The Responsible Investments team at Nordea recently paid a visit to Walmart, more specifically the Distribution Center in Washington Courthouse, as part of our active ownership efforts. Walmart is an interesting and unique case due to its status as a corporate giant, both in terms of revenues and number of employees, as well as it being an integrated part of many Americans’ daily lives, be it from a customer or employee perspective. Walmart is also a favourite for investment exclusion and engagement activities, due to its controversial labour practices, especially seen through a Northern European lens. These mainly include a resistance to free unionisation in the US and some other countries. Our visit confirmed our views that 1) the context in which a company operates is essential to the analysis, this being particularly true for Walmart, and 2) working conditions are well managed at the location we visited.
Walmart’s business model is clearly focused on two essential elements: driving down costs and optimising efficiency. In the business model is also included a very high employee turnover – compared to European peers – of 20%. The use of temporary workers over the more costly full-time workers unavoidably creates a perpetual revolving-door personnel strategy, which – for all its apparent drawbacks – has been preferred over its more expensive alternative. Walmart caters relentlessly to its low-cost customer segment, to the extent of sacrificing both public opinion and employee satisfaction, which have had very little effect by way of positive change. According to a 2013 Forbes article, the most effective catalyst for change at Walmart is declining sales and customer satisfaction; such was the prompt that led the retailer to bring 35,000 part-time workers onto its full-time scheme, which it had previously opposed as it would qualify them for costly healthcare benefits. While it countered the company’s cost-reducing strategy, the direct effect on sales of a lack of sufficient and skilled workers proved to be too high a price to pay.

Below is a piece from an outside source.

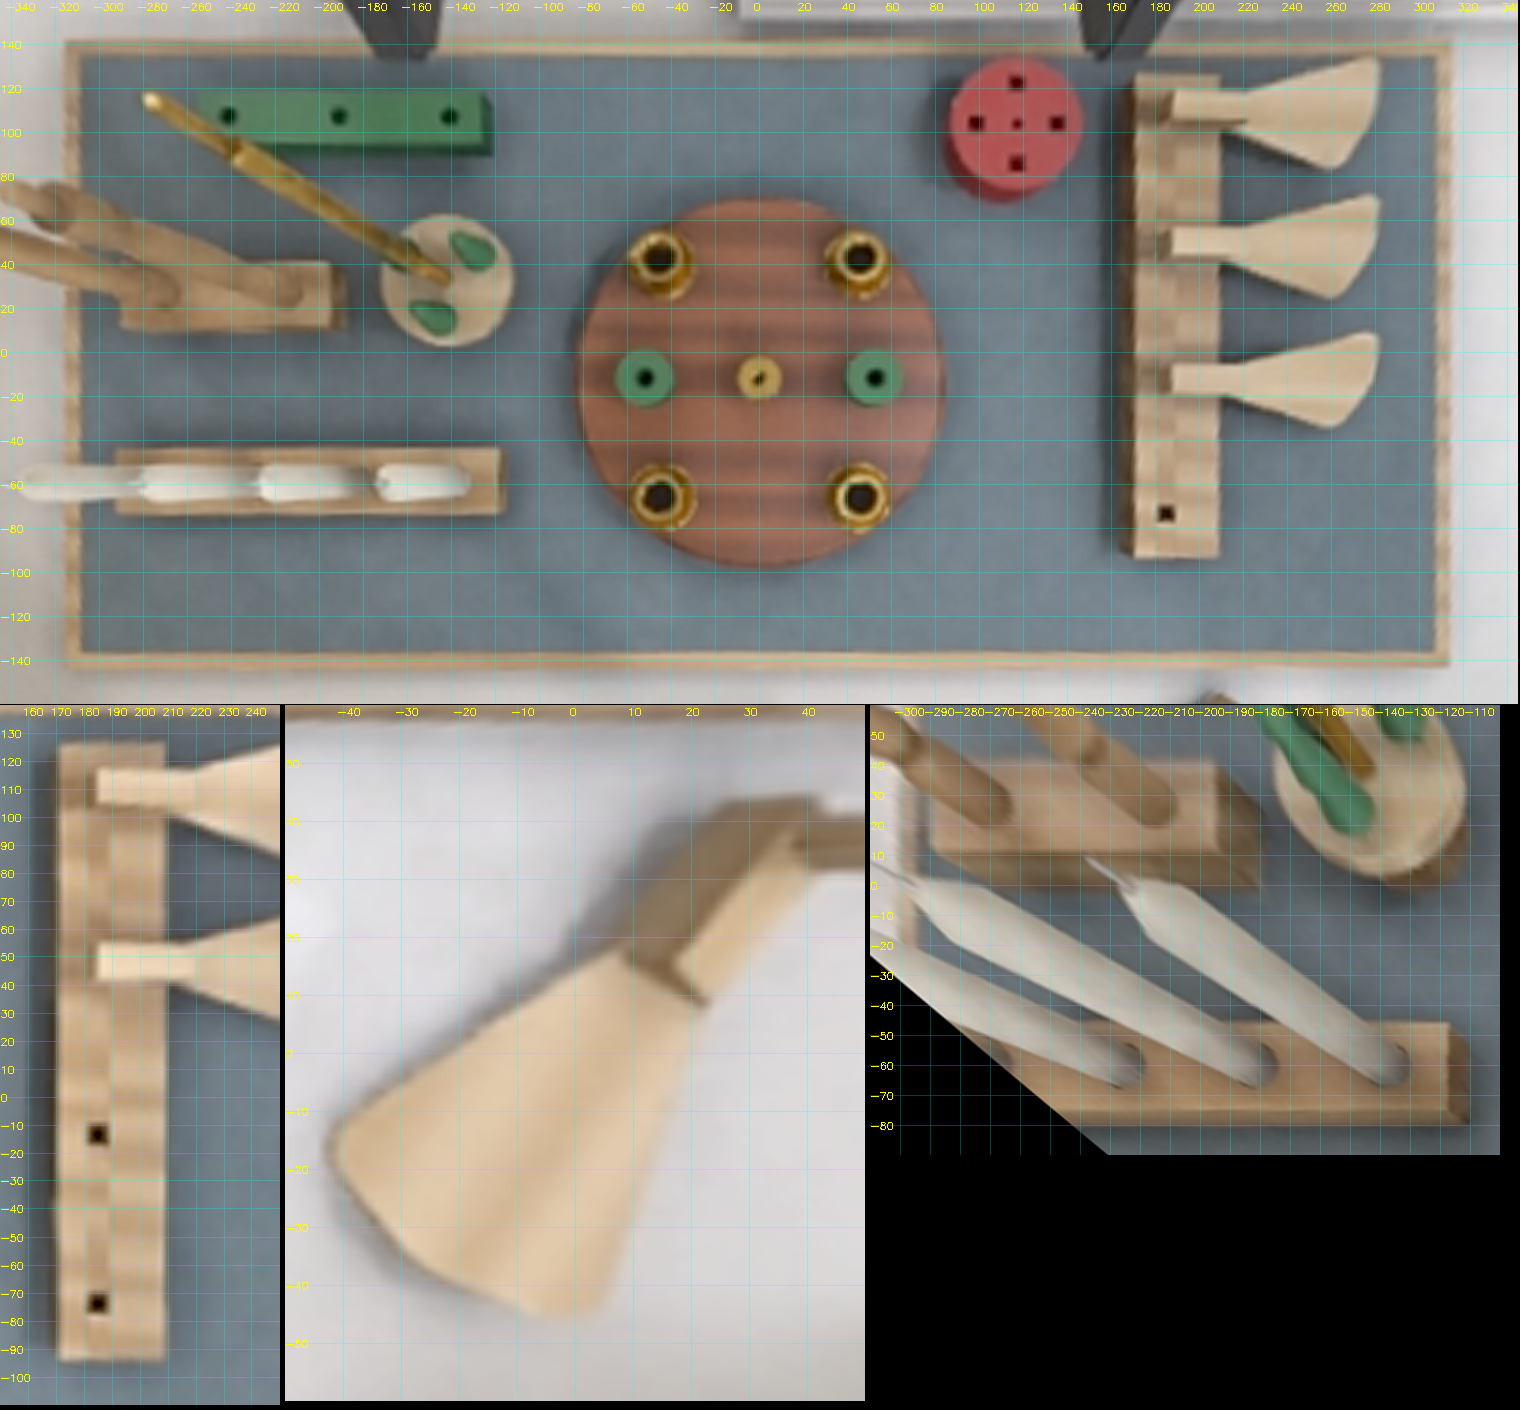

Labour market differences between the US and Europe are too plentiful to enumerate, but one aspect that is of particular relevance for this case is the traditions and behaviours around workforce mobility and unionisation. A great strength of the US economy, historically speaking, has been the mobility of its workforce. It is not considered unusual for American workers to move to where the jobs are found – both in great numbers and across large distances. This is a phenomenon seen much less frequently in Europe. A ‘take it or leave it’ approach is therefore much more commonly accepted by both employers and workers in the US, a fact that Walmart seems to fully exploit. Another differentiator is that US labour market unions have a much less pronounced presence than their European counterparts; indeed their role has been dwindling for decades. US unions do, however, tend to be more aggressive and politically driven, which arguably could become an interference to Walmart’s overarching priority of efficiency and low costs, and thus help explain its opposition to free unionisation.
Where do we go from here?
Understanding the context is essential for fully grasping the risks associated with a company, but it does not change or mitigate the fact that in not allowing its employees to unionise, Walmart is violating ILO core conventions. We always encourage engagement, and therefore we will proactively continue the dialogue on labour union issues and stress the importance of that specific right for the employees in the countries and locations where it remains an issue. Our conclusion is that, given its largely US-centric context, Walmart can – and therefore will – continue its current ways of operating. The onus is therefore on us – analysts and investors – to closely follow Walmart’s labour practices and take on the role any European labour union normally would, by acting decisively on labour related norm violations. It will, however, require a much greater push from multiple stakeholders, and a shift in what is considered acceptable, for Walmart to truly change its practices. In the end, the most effective avenue, as was demonstrated in 2013, will likely prove to be the decision customers make as to where they spend their money.